Thursday, March 10, 2011

Global Competitiveness Through UFOlogy

The Global Competitiveness Forum is a meeting of the world's top Movers and Shakers, held each year in Riyadh, Saudi Arabia. Industry leaders and sheiks rub shoulders with political leaders and intellectual leaders (or at least that's how it's supposed to work - http://www.gcf.org.sa/ ). This year Bill Clinton and Tony Blair were there, as well as Andy Bird, the Chairman of Walt Disney International. And this year, these movers and shakers were treated to a panel (mostly) on UFOlogy, featuring Stanton Friedman, Jacques Vallee, Michio Kaku, and Nick Pope (http://www.gcf.org.sa/en/Program/Program/Welcoming--Networking--0800---900112112/ ) .

When I first saw this in an email sent around by the far-out Bohemian physicist Jack Sarfatti, I scratched my head and muttered "WTF?!!!". Here these (presumably) very hard-headed, results-oriented global leaders have paid a reported $4,000 each, not counting expenses, to attend this seminar in the Middle East, and what they get for their money are tired old claims of extraterrestrial contact that have been kicking around for decades. Even more astonishing, these talks are only about ten minutes each. I forwarded this to several of my skeptical buddies, and they also scratched their heads and muttered "WTF?!!!"

The panel was held on Sunday, January 23 (a workday in Saudi Arabia). The videos are now up on YouTube, saving both you and I $4,000 each, plus airfares and hotel, to learn about how Contact from Outer Space will boost our Global Competitiveness.



Zaghloul El Naggar is a Professor of Earth Sciences of the Supreme Council of Islamic Affairs (the guy apparently has a real PhD in Earth Sciences from the University of Wales). His talk was the most interesting from my perspective, as it was not something we ever hear in the West. He explained that one needs "divine guidance" if one wants to maximize competitiveness, and that the best source for Divine Guidance is of course the Glorious Koran, whose "divine purity" has never been sullied or compromised.

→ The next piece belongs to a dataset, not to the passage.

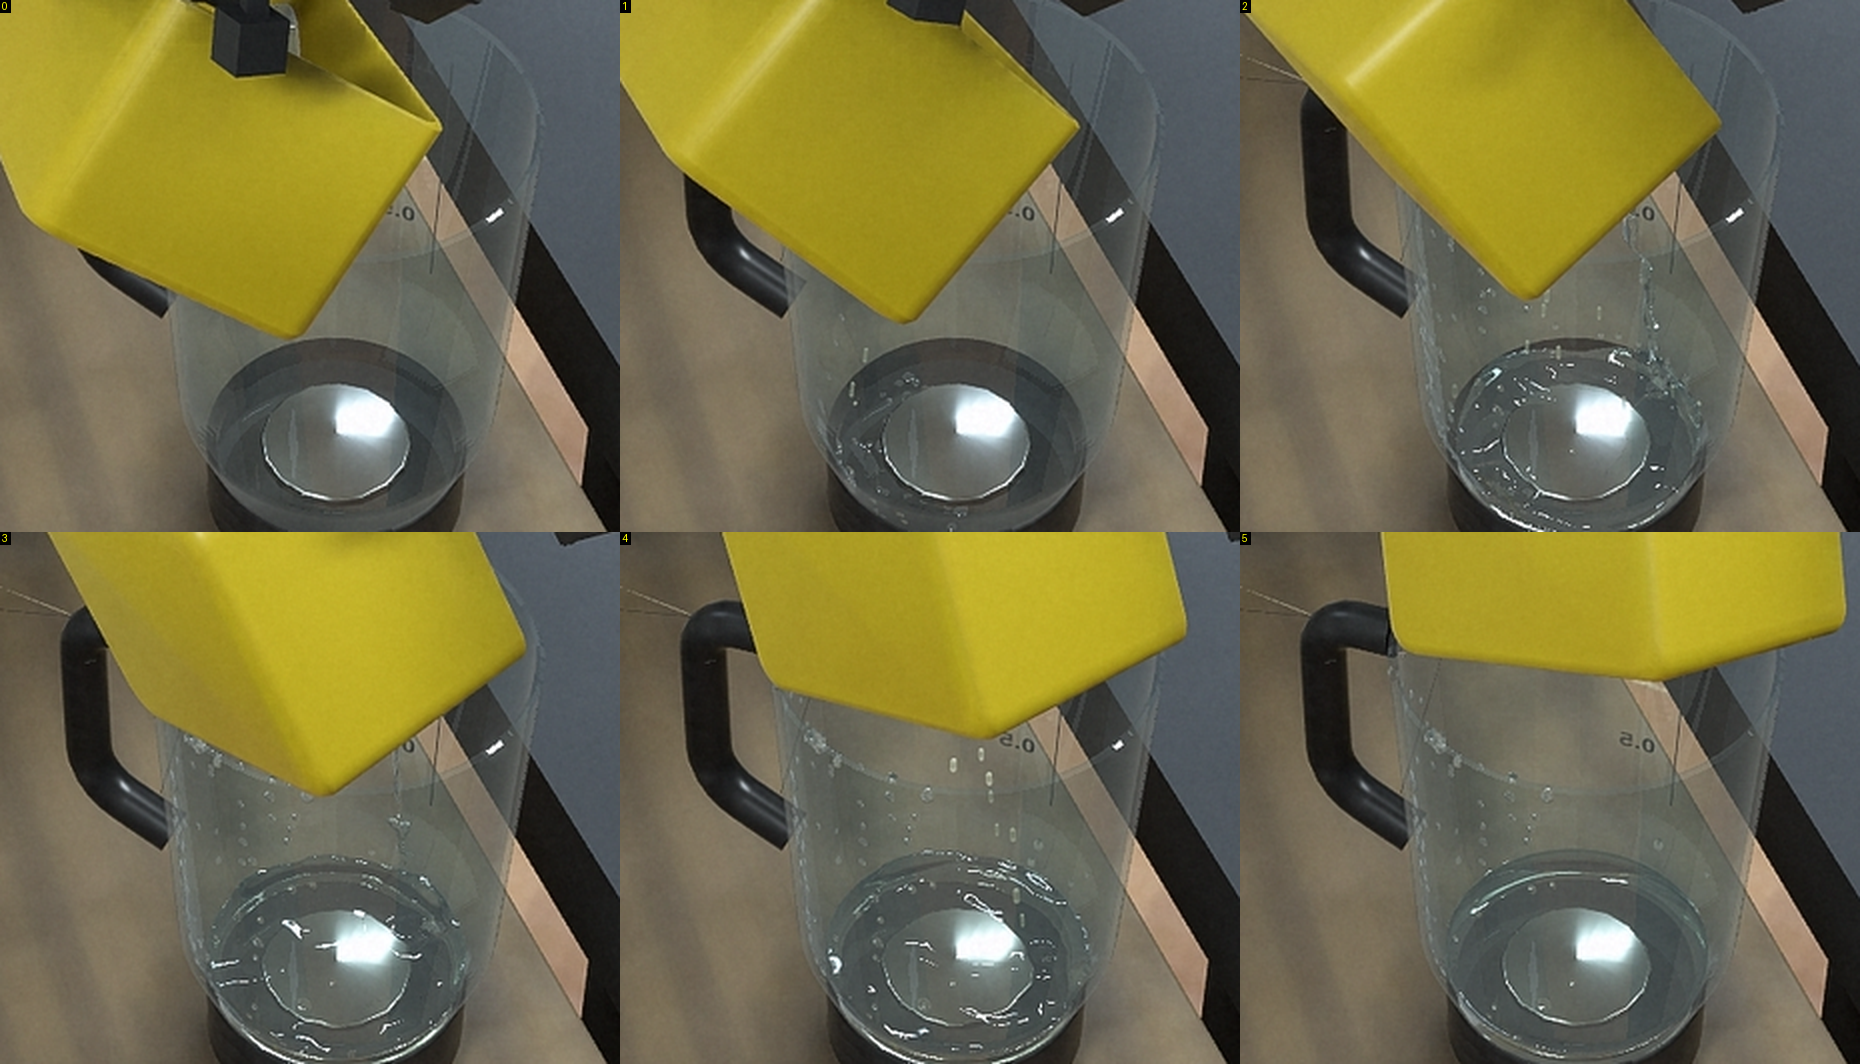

He discussed two Koranic verses that appear to describe the Big Bang: "And the Firmament we have built with might, and verily we are (currently) expanding it." No one asked him if the use of the term "firmament" implied that the stars were attached to a solid sphere, as was believed in Medieval Cosmology. (Indeed, the audience was astonishingly quiet throughout the panel, even when funnyman Stanton Friedman cracked jokes. Maybe nobody actually attended this session, since we can only see the speakers). He then described the Koranic process of "creation, destruction, and re-creation" of the universe, and tied it in to a "Big Crunch" that would occur when the expansion phase of the universe peters out, to be followed by another Bang. Too bad that Dr. El Naggar is a decade or two behind in his knowledge of Cosmology. According to all of the latest evidence, the expansion of the universe is accelerating, not slowing down, an acceleration hypothesized to be caused by "dark energy" (http://en.wikipedia.org/wiki/Dark_energy ). So if he's going to claim that science supports the Koran, he at least ought to know what science currently says. But that is not his claim: rather, he says, "We are supporting science with the Koran, not vice-versa." The Koran, he explains, contains over 12,000 verses that have been proven to be absolutely scientifically precise. For example, the Koran tells how Allah formed the heavens and the earth out of "smoke." And "this smoke has just been photographed by satellites that have passed the zone of pollution and the zone of clouds surrounding the earth." It's worth paying $4,000 to get information like that.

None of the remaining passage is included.